Basic studies on accuracy management systems based on estimating welding deformations*
SHOJI TAKECHI1, KAZUHIRO AOYAMA2, and TOSHIHARU NOMOTO2
1Sumitomo Heavy Industries Ltd., 19 Natsushima-cho, Yokosuka 237-8555, Japan
2Department of Environmental and Ocean Engineering, Graduate School of Engineering, University of Tokyo, 7-3-1 Hongo, Bunkyo-ku, Tokyo 113-8656, Japan
Abstract: Accuracy management concerns various aspects of all assembly industries, e.g., final product quality, manufacturing efficiency, and manufacturing costs. In the near future, accuracy management will be even more important in manufacturing systems because of mechanization and automation. This paper considers the concept of computer-aided accuracy management systems, which are based on the concept of integrated manufacturing systems. We propose two management systems, accuracy planning and accuracy estimation, and concentrate on accuracy planning. A model of welding deformations and an easy estimation method for such deformations by computer analysis using the finite element method (FEM) are described. A prototype system based on the accuracy management concept was implemented in the authors' integrated manufacturing systems, and some examples of estimating welding deformations are given here.
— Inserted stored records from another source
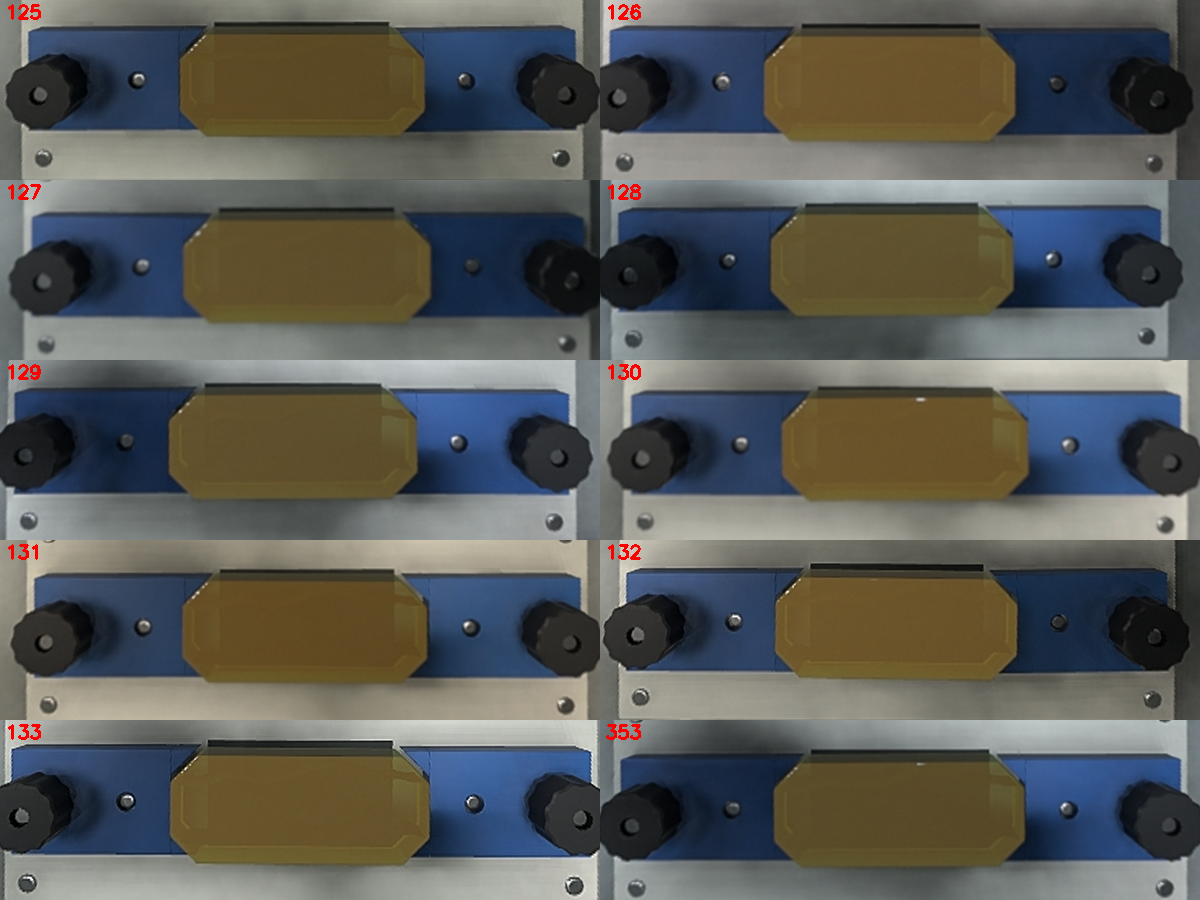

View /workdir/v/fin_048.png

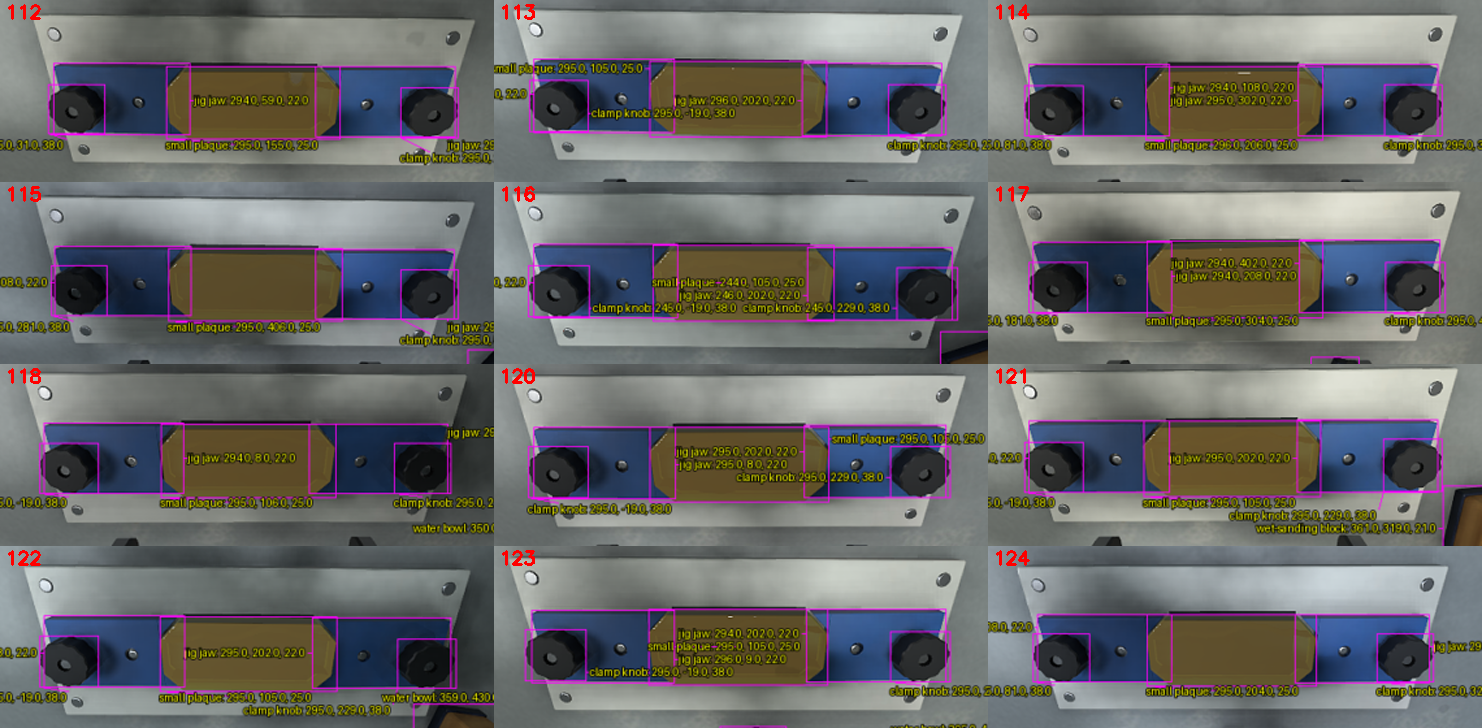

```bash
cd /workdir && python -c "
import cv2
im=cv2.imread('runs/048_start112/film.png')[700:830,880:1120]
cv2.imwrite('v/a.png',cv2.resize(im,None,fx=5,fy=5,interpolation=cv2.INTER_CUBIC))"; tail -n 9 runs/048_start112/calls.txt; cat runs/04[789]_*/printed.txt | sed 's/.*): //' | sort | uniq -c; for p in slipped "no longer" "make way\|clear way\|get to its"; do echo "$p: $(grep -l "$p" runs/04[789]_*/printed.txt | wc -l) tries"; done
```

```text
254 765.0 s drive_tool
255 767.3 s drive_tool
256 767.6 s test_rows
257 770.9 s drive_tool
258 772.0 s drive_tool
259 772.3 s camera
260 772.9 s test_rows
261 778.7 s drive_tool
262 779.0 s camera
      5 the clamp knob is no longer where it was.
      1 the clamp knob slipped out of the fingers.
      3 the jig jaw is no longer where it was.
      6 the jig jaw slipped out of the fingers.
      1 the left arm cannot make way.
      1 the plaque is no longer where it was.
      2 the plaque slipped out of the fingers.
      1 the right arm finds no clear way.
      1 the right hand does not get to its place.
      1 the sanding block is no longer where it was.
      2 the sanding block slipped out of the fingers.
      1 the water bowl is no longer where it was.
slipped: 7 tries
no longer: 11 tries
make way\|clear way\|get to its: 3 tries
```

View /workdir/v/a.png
Key words: accuracy management, FEM, product model, integrated manufacturing systems
Address correspondence to: S. Takechi
Received for publication on Sept. 29, 1999; accepted on Jan. 25, 1999
*Translation of an article that appeared in the Journal of The Society of Naval Architects of Japan, vol. 181 (1997): The original article won the SNAJ prize, which is awarded annually to the best papers selected from the SNAJ Journal, JMST, or other quality journals in the field of naval architecture and ocean engineering.
Introduction
In the late 1950s, statistical quality control (SQC) was introduced in Japanese shipbuilding. Since then, SQC has been widely applied at all hull construction stages, contributing to improved ship quality and productivity.
In particular, the geometric accuracy of the hull shape has progressed considerably. Maintaining good geometric accuracy in the hull shape during construction is very important, because accuracy has an enormous effect on:
― ensuring the high quality of ships;
― manufacturing efficiency and cost;
― mechanization and automation.
First, the accuracy of the hull shape is important not only to the beauty of the ship's appearance, but also to the final quality of the ship in terms of propulsion performance, structural strength, etc. Second, extra adjustments would be necessary if the hull shape was inaccurate. Maintaining the accuracy of the fabrication blocks means that manufacturing efficiency improves, and unnecessary expenditure is reduced. In particular, productivity at the dock construction stages of hull fabrication increases considerably when the hull shape is in good accurate conditions.1 Third, mechanization and automation are significant factors in maintaining global competitiveness. In order to ensure the geometric accuracy of the fabrication blocks within an appropriate range it is necessary to use new machines, such as welding robots, in various stages of production.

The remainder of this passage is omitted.